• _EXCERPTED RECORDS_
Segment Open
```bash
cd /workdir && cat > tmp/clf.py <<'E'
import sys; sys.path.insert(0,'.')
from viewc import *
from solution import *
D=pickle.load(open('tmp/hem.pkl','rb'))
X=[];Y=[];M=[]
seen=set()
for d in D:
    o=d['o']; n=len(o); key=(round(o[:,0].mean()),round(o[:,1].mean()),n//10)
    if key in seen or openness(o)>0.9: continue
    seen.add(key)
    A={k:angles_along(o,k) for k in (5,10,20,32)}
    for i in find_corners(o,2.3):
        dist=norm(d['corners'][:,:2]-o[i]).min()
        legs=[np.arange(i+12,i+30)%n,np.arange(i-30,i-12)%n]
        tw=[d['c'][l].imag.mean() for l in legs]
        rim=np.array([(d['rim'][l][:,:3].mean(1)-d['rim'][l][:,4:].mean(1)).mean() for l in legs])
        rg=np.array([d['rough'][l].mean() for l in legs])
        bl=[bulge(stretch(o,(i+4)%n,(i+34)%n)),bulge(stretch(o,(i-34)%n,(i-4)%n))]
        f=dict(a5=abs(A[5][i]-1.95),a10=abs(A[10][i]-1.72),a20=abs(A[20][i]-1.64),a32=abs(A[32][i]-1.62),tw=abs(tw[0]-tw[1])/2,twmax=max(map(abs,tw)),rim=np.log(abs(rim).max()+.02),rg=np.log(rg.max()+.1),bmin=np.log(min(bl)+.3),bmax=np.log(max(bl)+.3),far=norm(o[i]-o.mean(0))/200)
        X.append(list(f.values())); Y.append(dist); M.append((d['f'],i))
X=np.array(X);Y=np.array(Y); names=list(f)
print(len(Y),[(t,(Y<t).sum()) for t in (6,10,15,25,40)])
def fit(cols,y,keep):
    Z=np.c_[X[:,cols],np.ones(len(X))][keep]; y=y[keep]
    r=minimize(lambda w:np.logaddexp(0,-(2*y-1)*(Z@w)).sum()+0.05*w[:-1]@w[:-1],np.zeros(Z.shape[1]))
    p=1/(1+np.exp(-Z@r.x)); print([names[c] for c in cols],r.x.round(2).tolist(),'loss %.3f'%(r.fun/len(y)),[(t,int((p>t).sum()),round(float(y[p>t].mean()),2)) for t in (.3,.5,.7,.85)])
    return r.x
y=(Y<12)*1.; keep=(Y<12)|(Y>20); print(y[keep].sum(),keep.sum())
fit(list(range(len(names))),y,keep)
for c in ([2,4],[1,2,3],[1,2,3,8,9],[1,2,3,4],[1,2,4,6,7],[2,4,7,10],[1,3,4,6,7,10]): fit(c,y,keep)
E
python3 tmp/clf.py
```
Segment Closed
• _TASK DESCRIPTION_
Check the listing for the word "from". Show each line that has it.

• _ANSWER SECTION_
from viewc import *
from solution import *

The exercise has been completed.